Chicago Is Building an AIDS Garden On the Lakefront Where Queer Community Once Flourished

· Updated on October 30, 2018

It started in the days of blacked out bar windows, down by the lakefront, the sun burning through the afternoon. It was a place you could kiss in the daylight, where Lake Michigan met the skyline.

“It became a symbol of our right to be here, a right to exist, a right to gather,” remembers Chicago author and historian Owen Keehnen. “It was a huge step forward for gay liberation. I see how important the community building was that went on there, whether it was partying or group meetings or picnics or hookups or anything else you want to name. It really became a focal point for our community.”

From the 1970s to the 90s, queer Chicago got drunk, found love, mourned its dead and celebrated weddings it couldn’t legally hold at the Belmont Rocks, a stretch of limestone beachfront off the city’s gay neighborhood.

Little remains of the graffitied patchwork that hints at its storied past. But next year, that will change.

In early 2019, the city will break ground on AIDS Garden Chicago, a park that celebrates the historic site and honors a generation decimated by the virus.

The project is a longtime dream of the city’s first openly gay Alderman, Tom Tunney, who spent 13 years trying to get it funded during the recession.

“Those plans were laid on a bookshelf for a number of years,” said Tunney. “About 18 months ago, I said look, if we don’t do this and follow through on this, I don’t think the younger generation will do this.”

The younger generation likely never saw the rocks, painted with remembrances for the dead and rainbow stripes for the living. For 30 years, the Belmont Rocks hosted rallies, late-night hookups, Saturday picnics and parties. For decades the city’s annual Black Pride event was held there.

When the AIDS epidemic began to consume Chicago’s queer community, people painted messages of mourning on the rocks.

Tunney, who owns Chicago’s Ann Sather restaurants, watched AIDS decimate his community. In 1985, he moved the restaurant’s Lakeview location into a former funeral home. The eatery served as a kind of ground zero for community activism and memorializing as the virus ravaged the community.

“People have short memories, maybe,” said Tunney. “I don’t. It was devastating for the community. There were one or two individuals that I knew from the community dying every week.”

The AIDS crisis changed the rocks from a lively open-air spectacle to a marker of time, a physical homage to the many queer people who vanished during that time.

“It turned this carefree life into something different,” recalled Keehnen. “That’s a huge loss, and an AIDS garden would be a huge step in healing that.”

In 2003, the rocks were bulldozed by the Army Corps of Engineers for a project to prevent erosion. A handful of the graffitied blocks were salvaged, but the current lakefront stands in stark contrast to its colorful past.

Last year, Keehnen revisited the site and was rattled by how vacant and nondescript it was.

“What I saw was the disappearance of that part of our history,” said Keehnen.

Over the last year, Keehnen has gathered stories about the Rocks on a Facebook page, A Place for Us: LGBTQ Life at the Belmont Rocks. He plans to publish those memories in an upcoming anthology.

But the building of a physical AIDS garden that memorializes the rocks and the vibrant history the virus stole is a triumph so big that Keehnen is afraid to talk about it for fear of jeopardizing its success.

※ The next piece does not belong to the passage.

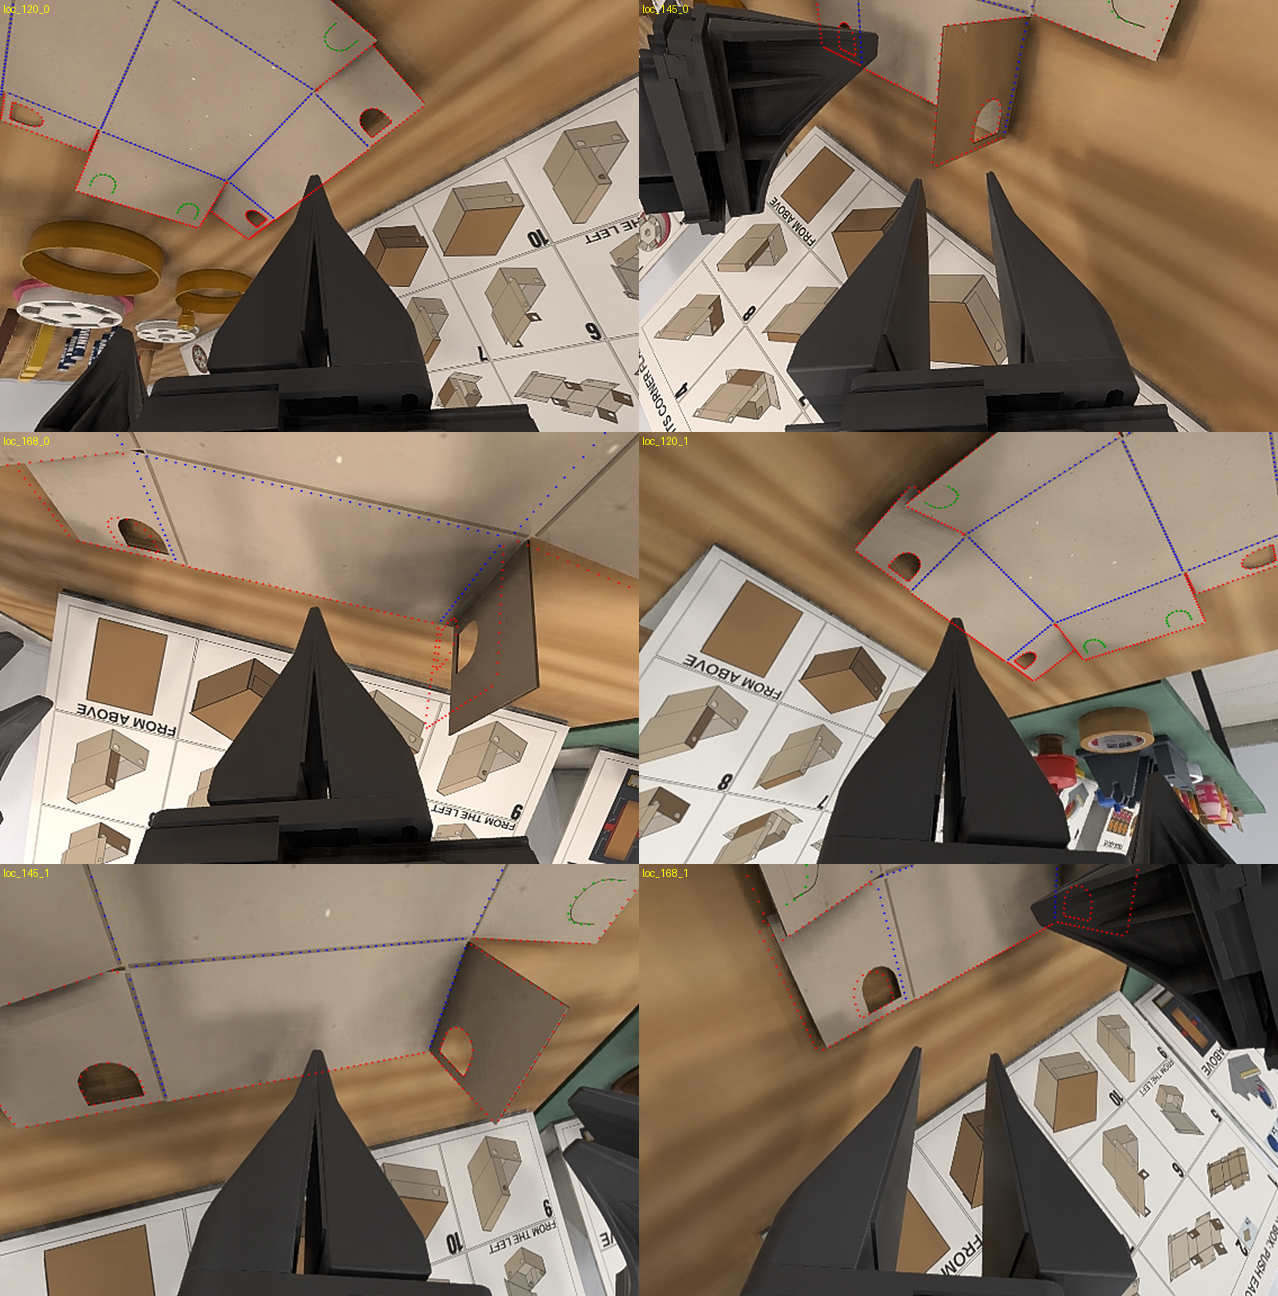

The $1 million project will stretch over 2.5 acres between Belmont and Diversey Harbors. The garden has the blessing of the City and funding from the Chicago Parks Foundation. Last week, to much fanfare, the City announced that the Keith Haring Foundation had donated a sculpture by the renowned late artist.

“Keith Haring’s Self-Portrait finds its rightful home at AIDS Garden Chicago, where it will serve as a point of reflection and a place of discussion for all Chicagoans,” said Mayor Rahm Emanuel in a statement. “This sculpture is one of the many ways we are bringing the conversation around AIDS to the forefront to ensure that Chicagoans are better able to live long, healthy, well-rounded lives.”

For Keehnen, whose dreams of honoring the Belmont Rocks started with a simple scrapbook, the AIDS Garden is more than just a wistful nod back. It’s the chance to give young people a sense of belonging to this community that lived and died and partied by the lake before that was sanctioned.

“My whole goal in doing LGBTQ history for the most part has just been to help preserve the things that don’t make headlines,” said Keehnen. “The things that defined day-to-day life, maybe more than the huge occurrences. But in a lot of ways they’re more what life’s about, you know?”